All in all, this place has been pretty nice. Swanky. Definitely better than the rehab Mom and Doug shoved me into, even though it probably cost the same.

The pool time I get is great, group therapy isn’t as bad as I thought it’d be, and the art and music therapy has been interesting.

But fuck yoga therapy. The only thing about me that’s flexible are my morals. Also, child’s pose put me to sleep and they frown upon that apparently.

I’m getting through it though. I haven’t really noticed a difference with the new meds yet, but Dr. Kay said it’ll take a couple more weeks to tell. I definitely feel more stable than whenI came in, even though the depression is still there, but it doesn’t feel so…big anymore. Like it’s no longer controlling me.

It feels like forever since I’ve seen you, but also like it was just yesterday. Time moves weird in this place. It’s disorienting to be cut off from the outside world like this. No TV, no phone, no social media. It’s as if my life has paused while I try to get my shit together, but the world is racing ahead without me…like I’ll have to run and catch the train back to my old life and there’s a chance I won’t make it.

But don’t worry, baby. I’ll always come back to you if you’ll wait for me.

Chapter 48

Theo

Journal Day 19

Mercury,

I had a dream last night.

I saw two little boys running through the woods, happy and laughing.
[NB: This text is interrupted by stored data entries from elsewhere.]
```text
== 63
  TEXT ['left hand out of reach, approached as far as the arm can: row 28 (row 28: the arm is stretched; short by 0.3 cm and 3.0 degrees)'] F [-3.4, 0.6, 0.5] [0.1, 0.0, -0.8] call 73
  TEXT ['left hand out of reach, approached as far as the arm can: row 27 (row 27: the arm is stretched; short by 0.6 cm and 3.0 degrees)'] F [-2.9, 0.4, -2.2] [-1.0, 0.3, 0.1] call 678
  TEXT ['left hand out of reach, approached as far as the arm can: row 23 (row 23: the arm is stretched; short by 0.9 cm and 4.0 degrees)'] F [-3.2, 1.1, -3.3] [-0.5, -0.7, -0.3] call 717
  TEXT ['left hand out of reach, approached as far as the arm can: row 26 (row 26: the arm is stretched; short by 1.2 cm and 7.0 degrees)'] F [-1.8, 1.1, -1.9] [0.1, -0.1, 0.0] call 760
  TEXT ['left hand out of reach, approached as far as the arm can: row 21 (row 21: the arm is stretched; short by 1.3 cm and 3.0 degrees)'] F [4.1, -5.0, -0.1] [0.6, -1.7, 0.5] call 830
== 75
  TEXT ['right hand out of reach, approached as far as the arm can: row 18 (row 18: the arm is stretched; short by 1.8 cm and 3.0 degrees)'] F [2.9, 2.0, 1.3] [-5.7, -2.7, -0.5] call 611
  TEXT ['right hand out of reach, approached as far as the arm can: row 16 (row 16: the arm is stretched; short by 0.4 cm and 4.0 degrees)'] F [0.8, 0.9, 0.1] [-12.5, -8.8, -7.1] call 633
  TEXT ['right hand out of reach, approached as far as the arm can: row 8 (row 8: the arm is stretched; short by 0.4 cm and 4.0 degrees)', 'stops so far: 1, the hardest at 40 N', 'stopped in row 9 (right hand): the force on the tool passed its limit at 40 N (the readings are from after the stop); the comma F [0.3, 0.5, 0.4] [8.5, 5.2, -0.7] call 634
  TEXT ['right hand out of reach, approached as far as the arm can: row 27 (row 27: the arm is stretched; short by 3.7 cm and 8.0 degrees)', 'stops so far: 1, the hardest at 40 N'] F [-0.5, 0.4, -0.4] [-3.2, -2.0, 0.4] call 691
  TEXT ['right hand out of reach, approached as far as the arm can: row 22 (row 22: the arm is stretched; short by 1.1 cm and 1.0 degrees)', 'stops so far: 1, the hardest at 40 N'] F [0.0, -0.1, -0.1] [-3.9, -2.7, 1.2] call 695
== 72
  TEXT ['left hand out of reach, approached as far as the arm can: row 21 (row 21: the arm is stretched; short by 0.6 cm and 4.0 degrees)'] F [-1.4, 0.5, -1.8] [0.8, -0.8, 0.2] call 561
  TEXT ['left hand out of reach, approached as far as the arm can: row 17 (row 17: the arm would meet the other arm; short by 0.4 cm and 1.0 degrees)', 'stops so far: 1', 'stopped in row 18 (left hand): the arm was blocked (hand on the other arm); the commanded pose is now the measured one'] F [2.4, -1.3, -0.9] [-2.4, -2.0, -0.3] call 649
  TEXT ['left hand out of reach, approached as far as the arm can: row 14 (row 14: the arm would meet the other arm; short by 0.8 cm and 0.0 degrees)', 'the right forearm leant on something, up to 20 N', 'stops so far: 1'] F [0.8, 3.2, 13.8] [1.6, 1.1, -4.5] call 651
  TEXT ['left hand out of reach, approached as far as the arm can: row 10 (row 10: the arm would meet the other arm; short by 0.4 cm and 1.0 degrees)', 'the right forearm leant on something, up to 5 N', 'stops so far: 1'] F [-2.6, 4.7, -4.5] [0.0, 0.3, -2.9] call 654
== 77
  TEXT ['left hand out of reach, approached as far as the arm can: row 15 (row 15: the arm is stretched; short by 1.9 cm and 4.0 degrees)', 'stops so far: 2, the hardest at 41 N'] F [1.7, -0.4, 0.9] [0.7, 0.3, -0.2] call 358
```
Eventually I realized it was because I was chasing them. They seemed familiar the closer I got, but I couldn’t see their faces.

Then I heard your voice. You called out to me. The boys turned around and I thought they were us, but they weren’t. They were different, but I knew them.

They were ours. The best parts of us.

I think I know why I dreamed of them. Yesterday was rough…the hardest day I’ve had since coming here. I’m not sure why, but I was hit with so much doubt, wondering if all this was actually worth it, if it was worth putting you through this justfor the chance to be with me. Wondering if I’d only let you down again.

Then I saw them and I remembered what I’m fighting for. Not just a life together, but a life with them…the family we could have. I never saw myself having kids before. It wasn’t even something I thought I wanted, but I think I do. I want it all with you, Dawson.

Everything we could possibly have in this life, I want to give you. A home. A family. A love that never ends.

A life worth living for.

Chapter 49

Theo

Journal Day 28

Mercury,

Well, this is it. My last day. It feels like I’ve spent a lifetime here.

Dr. Kay thinks I’ve made enough progress to move to outpatient status a couple of days early. I personally think a little Christmas spirit went into that decision, but who am I to argue?

Is it crazy that I’m actually fucking terrified?

I tried so hard not to think of this day when I first got here because it seemed so far off, but the last few days it was all I could think of. I’ve had so many questions on my mind that I gave myself a headache.

Would I feel different when I left? Would everything around me feel different? Would everyone treat me weird or walk oneggshells around me? Would I lose all my progress once I wasn’t here? Would you be proud of me?

Would you still want me?

Will you still be there when I come home to you?